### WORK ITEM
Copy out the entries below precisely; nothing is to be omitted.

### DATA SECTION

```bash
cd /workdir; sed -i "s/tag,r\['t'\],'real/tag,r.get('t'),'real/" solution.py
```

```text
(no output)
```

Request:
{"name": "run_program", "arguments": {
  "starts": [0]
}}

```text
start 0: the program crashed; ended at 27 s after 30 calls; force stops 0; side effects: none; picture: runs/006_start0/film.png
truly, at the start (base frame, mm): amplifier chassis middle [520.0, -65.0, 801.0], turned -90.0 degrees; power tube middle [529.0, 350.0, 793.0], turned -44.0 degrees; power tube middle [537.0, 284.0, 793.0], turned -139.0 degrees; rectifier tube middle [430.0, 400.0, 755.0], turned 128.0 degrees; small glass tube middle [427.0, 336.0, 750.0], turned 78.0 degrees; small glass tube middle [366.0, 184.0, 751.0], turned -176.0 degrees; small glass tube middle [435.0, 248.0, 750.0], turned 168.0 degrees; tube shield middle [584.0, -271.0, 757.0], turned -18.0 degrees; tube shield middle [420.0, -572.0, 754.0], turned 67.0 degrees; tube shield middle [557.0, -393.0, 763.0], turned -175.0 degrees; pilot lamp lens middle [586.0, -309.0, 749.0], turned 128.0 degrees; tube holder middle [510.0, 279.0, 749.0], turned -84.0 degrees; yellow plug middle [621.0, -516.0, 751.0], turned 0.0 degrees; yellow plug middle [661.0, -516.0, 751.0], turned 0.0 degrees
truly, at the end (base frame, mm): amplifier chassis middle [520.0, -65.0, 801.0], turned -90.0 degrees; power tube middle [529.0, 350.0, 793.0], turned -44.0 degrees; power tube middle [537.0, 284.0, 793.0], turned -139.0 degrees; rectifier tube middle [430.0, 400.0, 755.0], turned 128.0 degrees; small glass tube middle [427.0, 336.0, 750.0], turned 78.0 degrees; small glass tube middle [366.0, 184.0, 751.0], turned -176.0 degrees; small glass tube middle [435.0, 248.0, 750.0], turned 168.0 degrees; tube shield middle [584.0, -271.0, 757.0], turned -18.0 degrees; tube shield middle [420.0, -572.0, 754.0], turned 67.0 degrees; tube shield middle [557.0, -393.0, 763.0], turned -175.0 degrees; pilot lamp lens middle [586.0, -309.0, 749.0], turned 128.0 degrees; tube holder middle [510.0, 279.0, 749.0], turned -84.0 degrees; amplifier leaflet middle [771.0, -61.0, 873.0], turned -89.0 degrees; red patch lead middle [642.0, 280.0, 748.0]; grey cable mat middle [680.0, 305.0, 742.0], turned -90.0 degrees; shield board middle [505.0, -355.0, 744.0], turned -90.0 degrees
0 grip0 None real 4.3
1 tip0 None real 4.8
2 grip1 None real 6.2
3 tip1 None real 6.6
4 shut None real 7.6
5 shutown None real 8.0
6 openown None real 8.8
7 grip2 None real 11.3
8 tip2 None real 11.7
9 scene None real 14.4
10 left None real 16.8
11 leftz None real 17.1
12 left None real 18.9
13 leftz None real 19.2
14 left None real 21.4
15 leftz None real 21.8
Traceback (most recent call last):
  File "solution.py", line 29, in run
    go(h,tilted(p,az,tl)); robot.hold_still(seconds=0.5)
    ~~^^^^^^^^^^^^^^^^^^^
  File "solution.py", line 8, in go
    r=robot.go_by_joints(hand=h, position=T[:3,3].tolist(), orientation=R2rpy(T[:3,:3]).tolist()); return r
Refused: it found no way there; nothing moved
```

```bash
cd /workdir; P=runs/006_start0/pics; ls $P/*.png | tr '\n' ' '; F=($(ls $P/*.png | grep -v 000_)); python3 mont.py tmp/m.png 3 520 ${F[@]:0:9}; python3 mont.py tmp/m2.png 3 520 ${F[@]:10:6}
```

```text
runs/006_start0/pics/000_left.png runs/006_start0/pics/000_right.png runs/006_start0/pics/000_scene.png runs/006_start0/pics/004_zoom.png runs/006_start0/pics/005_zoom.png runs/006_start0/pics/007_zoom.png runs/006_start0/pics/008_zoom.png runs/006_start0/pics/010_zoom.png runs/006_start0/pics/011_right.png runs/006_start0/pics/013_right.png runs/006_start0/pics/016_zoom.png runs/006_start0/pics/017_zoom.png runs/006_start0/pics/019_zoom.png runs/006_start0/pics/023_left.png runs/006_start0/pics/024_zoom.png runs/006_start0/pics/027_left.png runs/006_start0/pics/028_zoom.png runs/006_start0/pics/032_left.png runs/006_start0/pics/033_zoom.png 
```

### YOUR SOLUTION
```bash
cd /workdir; sed -i "s/tag,r\['t'\],'real/tag,r.get('t'),'real/" solution.py
```

```text
(no output)
```

Request:
{"name": "run_program", "arguments": {
  "starts": [0]
}}

```text
start 0: the program crashed; ended at 27 s after 30 calls; force stops 0; side effects: none; picture: runs/006_start0/film.png
truly, at the start (base frame, mm): amplifier chassis middle [520.0, -65.0, 801.0], turned -90.0 degrees; power tube middle [529.0, 350.0, 793.0], turned -44.0 degrees; power tube middle [537.0, 284.0, 793.0], turned -139.0 degrees; rectifier tube middle [430.0, 400.0, 755.0], turned 128.0 degrees; small glass tube middle [427.0, 336.0, 750.0], turned 78.0 degrees; small glass tube middle [366.0, 184.0, 751.0], turned -176.0 degrees; small glass tube middle [435.0, 248.0, 750.0], turned 168.0 degrees; tube shield middle [584.0, -271.0, 757.0], turned -18.0 degrees; tube shield middle [420.0, -572.0, 754.0], turned 67.0 degrees; tube shield middle [557.0, -393.0, 763.0], turned -175.0 degrees; pilot lamp lens middle [586.0, -309.0, 749.0], turned 128.0 degrees; tube holder middle [510.0, 279.0, 749.0], turned -84.0 degrees; yellow plug middle [621.0, -516.0, 751.0], turned 0.0 degrees; yellow plug middle [661.0, -516.0, 751.0], turned 0.0 degrees
truly, at the end (base frame, mm): amplifier chassis middle [520.0, -65.0, 801.0], turned -90.0 degrees; power tube middle [529.0, 350.0, 793.0], turned -44.0 degrees; power tube middle [537.0, 284.0, 793.0], turned -139.0 degrees; rectifier tube middle [430.0, 400.0, 755.0], turned 128.0 degrees; small glass tube middle [427.0, 336.0, 750.0], turned 78.0 degrees; small glass tube middle [366.0, 184.0, 751.0], turned -176.0 degrees; small glass tube middle [435.0, 248.0, 750.0], turned 168.0 degrees; tube shield middle [584.0, -271.0, 757.0], turned -18.0 degrees; tube shield middle [420.0, -572.0, 754.0], turned 67.0 degrees; tube shield middle [557.0, -393.0, 763.0], turned -175.0 degrees; pilot lamp lens middle [586.0, -309.0, 749.0], turned 128.0 degrees; tube holder middle [510.0, 279.0, 749.0], turned -84.0 degrees; amplifier leaflet middle [771.0, -61.0, 873.0], turned -89.0 degrees; red patch lead middle [642.0, 280.0, 748.0]; grey cable mat middle [680.0, 305.0, 742.0], turned -90.0 degrees; shield board middle [505.0, -355.0, 744.0], turned -90.0 degrees
0 grip0 None real 4.3
1 tip0 None real 4.8
2 grip1 None real 6.2
3 tip1 None real 6.6
4 shut None real 7.6
5 shutown None real 8.0
6 openown None real 8.8
7 grip2 None real 11.3
8 tip2 None real 11.7
9 scene None real 14.4
10 left None real 16.8
11 leftz None real 17.1
12 left None real 18.9
13 leftz None real 19.2
14 left None real 21.4
15 leftz None real 21.8
Traceback (most recent call last):
  File "solution.py", line 29, in run
    go(h,tilted(p,az,tl)); robot.hold_still(seconds=0.5)
    ~~^^^^^^^^^^^^^^^^^^^
  File "solution.py", line 8, in go
    r=robot.go_by_joints(hand=h, position=T[:3,3].tolist(), orientation=R2rpy(T[:3,:3]).tolist()); return r
Refused: it found no way there; nothing moved
```

```bash
cd /workdir; P=runs/006_start0/pics; ls $P/*.png | tr '\n' ' '; F=($(ls $P/*.png | grep -v 000_)); python3 mont.py tmp/m.png 3 520 ${F[@]:0:9}; python3 mont.py tmp/m2.png 3 520 ${F[@]:10:6}
```

```text
runs/006_start0/pics/000_left.png runs/006_start0/pics/000_right.png runs/006_start0/pics/000_scene.png runs/006_start0/pics/004_zoom.png runs/006_start0/pics/005_zoom.png runs/006_start0/pics/007_zoom.png runs/006_start0/pics/008_zoom.png runs/006_start0/pics/010_zoom.png runs/006_start0/pics/011_right.png runs/006_start0/pics/013_right.png runs/006_start0/pics/016_zoom.png runs/006_start0/pics/017_zoom.png runs/006_start0/pics/019_zoom.png runs/006_start0/pics/023_left.png runs/006_start0/pics/024_zoom.png runs/006_start0/pics/027_left.png runs/006_start0/pics/028_zoom.png runs/006_start0/pics/032_left.png runs/006_start0/pics/033_zoom.png 
```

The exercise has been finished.